Monday, September 19, 2011

Review: Surviving the Zombie Apocalypse

A Look at the History and Influence of Zombies on Popular Culture

Ed. Christopher Wortzenspeigel, 2011

Surviving the Zombie Apocalypse is something of an oddity: a book on zombies composed entirely of articles, links and references taken from Wikipedia, presented almost exactly as they would appear online. This obviously results in a fair amount of repetition of information (as certain articles reference the same sources), which - in a publication of a mere 125 pages - doesn't exactly scream 'value for money'. Additionally, the lack of any major effort to reformat and expand the information for print, in order to more obviously justify republishing free web content in a physical, comparatively expensive format, does beg the question of whether doing so has any real point.

This is not to suggest that online content can't make for a great printed book, as evidenced by the works of David Wellington, Madeleine Roux, and others. However, there's a world of difference between reading a self-contained piece of fiction in book form, even one that has been wholly transposed from the Internet, and reading a piece of non-fiction containing references and links that the reader is incapable of immediately accessing (or, if they own a mobile device of some sort, fully access...which again begs the question of why the book was needed in the first place).

At the end of the day, Surviving the Zombie Apocalypse certainly contains some intelligent and fascinating information...but ultimately there seems little point in purchasing what amounts to a hard-copy printout of a bunch of Wikipedia articles.
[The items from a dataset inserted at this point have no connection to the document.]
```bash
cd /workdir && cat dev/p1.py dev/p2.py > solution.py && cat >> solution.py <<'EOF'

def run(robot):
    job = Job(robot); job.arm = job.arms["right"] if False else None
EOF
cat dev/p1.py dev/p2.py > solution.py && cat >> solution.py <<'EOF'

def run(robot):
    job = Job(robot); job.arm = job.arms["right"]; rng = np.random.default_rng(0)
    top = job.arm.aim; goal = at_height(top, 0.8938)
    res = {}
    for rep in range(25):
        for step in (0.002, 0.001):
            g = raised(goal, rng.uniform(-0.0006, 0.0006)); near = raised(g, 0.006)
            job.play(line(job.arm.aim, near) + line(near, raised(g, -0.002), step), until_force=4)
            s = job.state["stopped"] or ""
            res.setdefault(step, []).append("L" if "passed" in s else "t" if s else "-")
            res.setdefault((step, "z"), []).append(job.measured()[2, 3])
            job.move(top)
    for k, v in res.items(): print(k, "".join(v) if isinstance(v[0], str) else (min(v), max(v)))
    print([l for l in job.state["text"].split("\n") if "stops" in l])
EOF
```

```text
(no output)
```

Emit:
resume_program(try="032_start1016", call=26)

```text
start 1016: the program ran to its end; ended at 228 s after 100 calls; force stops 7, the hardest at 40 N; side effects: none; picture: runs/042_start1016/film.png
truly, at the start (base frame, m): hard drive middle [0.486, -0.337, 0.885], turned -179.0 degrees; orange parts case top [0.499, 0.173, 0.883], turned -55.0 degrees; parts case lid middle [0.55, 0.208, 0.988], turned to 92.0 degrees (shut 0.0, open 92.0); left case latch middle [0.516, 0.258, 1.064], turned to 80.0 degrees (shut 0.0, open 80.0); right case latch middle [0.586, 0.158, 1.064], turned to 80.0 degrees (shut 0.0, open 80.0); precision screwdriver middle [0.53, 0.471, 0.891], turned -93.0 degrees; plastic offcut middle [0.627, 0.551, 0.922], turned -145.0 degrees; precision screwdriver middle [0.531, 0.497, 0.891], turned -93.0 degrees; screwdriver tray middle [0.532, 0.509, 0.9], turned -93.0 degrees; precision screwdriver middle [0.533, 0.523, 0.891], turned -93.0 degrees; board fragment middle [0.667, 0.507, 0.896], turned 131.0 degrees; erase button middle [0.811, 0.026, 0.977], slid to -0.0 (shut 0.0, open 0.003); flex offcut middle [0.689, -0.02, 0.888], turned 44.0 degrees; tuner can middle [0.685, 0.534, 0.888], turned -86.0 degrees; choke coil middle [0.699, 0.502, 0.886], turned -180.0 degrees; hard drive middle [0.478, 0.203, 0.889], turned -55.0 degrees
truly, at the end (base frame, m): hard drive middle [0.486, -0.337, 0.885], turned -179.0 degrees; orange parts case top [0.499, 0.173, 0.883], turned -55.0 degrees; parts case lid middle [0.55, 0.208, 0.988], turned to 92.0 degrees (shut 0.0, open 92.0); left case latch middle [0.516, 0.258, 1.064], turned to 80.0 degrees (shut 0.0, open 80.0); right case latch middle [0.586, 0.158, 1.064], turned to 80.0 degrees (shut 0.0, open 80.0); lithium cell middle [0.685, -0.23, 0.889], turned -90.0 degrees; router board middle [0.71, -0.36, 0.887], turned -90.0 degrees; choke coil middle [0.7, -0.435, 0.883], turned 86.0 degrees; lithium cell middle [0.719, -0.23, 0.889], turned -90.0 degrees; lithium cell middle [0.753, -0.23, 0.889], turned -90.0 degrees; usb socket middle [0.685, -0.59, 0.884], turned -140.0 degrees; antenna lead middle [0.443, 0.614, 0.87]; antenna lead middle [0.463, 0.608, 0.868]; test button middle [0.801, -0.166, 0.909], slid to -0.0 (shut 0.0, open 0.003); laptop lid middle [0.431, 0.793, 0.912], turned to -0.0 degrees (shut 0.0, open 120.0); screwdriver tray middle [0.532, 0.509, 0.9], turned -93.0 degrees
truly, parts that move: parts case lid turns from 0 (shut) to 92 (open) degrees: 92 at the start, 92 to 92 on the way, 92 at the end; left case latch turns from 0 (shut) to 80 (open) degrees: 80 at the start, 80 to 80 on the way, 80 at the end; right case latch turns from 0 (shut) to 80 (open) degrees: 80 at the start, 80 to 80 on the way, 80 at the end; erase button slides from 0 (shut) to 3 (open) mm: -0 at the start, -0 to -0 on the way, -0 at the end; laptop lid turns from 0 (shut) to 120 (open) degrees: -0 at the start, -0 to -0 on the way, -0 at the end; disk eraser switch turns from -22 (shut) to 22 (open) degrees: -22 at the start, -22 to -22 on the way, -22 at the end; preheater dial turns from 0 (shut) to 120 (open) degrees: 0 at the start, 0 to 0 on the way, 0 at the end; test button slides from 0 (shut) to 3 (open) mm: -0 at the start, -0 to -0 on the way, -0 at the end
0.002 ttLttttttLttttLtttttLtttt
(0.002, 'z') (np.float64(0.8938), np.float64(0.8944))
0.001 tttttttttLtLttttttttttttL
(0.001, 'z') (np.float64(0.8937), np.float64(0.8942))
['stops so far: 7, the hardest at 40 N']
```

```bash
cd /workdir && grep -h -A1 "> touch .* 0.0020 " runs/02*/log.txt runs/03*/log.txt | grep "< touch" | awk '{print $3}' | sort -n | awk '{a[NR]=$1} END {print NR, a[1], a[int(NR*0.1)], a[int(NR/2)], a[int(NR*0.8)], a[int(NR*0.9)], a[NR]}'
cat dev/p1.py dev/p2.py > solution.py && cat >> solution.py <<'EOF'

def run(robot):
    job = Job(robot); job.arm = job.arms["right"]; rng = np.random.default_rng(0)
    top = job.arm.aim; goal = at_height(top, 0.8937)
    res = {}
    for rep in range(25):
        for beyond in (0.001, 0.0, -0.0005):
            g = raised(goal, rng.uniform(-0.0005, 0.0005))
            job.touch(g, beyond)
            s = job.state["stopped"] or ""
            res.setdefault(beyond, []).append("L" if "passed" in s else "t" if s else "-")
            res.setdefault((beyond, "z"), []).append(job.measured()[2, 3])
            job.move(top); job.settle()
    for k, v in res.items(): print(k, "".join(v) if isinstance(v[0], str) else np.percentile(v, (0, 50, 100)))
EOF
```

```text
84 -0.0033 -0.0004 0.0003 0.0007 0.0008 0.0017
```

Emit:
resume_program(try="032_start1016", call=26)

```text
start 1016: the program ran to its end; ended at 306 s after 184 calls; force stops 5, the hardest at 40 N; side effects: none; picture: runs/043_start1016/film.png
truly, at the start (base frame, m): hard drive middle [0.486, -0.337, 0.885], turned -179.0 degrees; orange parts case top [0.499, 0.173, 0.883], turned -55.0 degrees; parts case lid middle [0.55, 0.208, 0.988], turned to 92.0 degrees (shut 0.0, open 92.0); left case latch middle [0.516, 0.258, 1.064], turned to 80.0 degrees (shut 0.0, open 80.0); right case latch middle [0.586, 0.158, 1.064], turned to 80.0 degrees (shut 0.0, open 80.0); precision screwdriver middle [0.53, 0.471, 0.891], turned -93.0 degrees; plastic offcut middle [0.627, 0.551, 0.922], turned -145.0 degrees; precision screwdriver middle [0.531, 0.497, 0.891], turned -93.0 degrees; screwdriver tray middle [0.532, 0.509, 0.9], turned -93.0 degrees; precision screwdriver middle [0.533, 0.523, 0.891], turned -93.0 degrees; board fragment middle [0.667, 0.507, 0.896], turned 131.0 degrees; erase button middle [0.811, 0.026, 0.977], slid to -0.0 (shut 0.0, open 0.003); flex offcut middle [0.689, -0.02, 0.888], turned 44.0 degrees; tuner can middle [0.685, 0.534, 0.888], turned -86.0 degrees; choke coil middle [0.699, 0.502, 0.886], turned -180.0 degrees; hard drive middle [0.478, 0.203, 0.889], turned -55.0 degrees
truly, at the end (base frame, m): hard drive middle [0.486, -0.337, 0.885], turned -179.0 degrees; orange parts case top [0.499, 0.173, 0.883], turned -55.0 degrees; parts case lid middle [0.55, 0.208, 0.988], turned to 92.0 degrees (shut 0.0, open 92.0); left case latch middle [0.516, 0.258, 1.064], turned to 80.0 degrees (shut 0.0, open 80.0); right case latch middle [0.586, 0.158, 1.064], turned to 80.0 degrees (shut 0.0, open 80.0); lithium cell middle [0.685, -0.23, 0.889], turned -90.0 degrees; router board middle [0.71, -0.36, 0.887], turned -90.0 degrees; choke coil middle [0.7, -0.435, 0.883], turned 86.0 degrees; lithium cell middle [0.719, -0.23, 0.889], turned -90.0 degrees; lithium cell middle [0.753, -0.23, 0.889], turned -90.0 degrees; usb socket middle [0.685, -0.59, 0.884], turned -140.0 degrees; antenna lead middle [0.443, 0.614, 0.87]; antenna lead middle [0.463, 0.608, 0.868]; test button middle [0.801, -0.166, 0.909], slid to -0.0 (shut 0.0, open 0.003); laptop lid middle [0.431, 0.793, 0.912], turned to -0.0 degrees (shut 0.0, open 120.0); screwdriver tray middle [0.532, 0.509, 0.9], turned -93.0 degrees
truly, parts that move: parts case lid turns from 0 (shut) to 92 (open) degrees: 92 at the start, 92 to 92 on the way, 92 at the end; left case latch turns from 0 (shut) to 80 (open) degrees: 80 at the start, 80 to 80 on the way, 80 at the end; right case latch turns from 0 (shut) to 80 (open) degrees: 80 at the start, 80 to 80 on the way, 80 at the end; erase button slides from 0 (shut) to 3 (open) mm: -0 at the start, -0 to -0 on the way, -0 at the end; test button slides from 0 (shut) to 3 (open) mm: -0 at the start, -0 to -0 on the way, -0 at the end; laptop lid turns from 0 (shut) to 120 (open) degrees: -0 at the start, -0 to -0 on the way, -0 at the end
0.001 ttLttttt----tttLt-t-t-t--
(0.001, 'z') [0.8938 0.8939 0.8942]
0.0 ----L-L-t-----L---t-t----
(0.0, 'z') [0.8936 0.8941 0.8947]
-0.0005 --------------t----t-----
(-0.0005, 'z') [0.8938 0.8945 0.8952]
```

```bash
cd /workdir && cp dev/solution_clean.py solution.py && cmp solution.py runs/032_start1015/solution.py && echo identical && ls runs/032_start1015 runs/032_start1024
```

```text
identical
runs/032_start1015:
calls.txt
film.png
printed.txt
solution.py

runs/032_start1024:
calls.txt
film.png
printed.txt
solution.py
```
I'd suggest that even the publishers are aware of this shortcoming, as the back-cover blurb fails to mention zombies at all, instead waxing lyrical over the 'convenience and utility' of a 'real book' that 'utilizes the unique characteristics of the Internet - relying on web infrastructure and collaborative tools to share and use resources in keeping with the characteristics of the medium'.

Hmm...

1 comment:

Anonymous said...

If you search Amazon for "Christopher Wortzenspeigel", the supposed "author" of this book, you'll find he appears as the "author" of an ever increasing number of Wikipedia article books. Presumably, someone has developed an automated system for downloading and reformatting Wikipedia articles into print-on-demand books and is flooding book seller websites with them as fast as they can think of titles. Essentially they've invented a new form of spam designed to trick people who are searching for real books into buying printed wikipedia articles.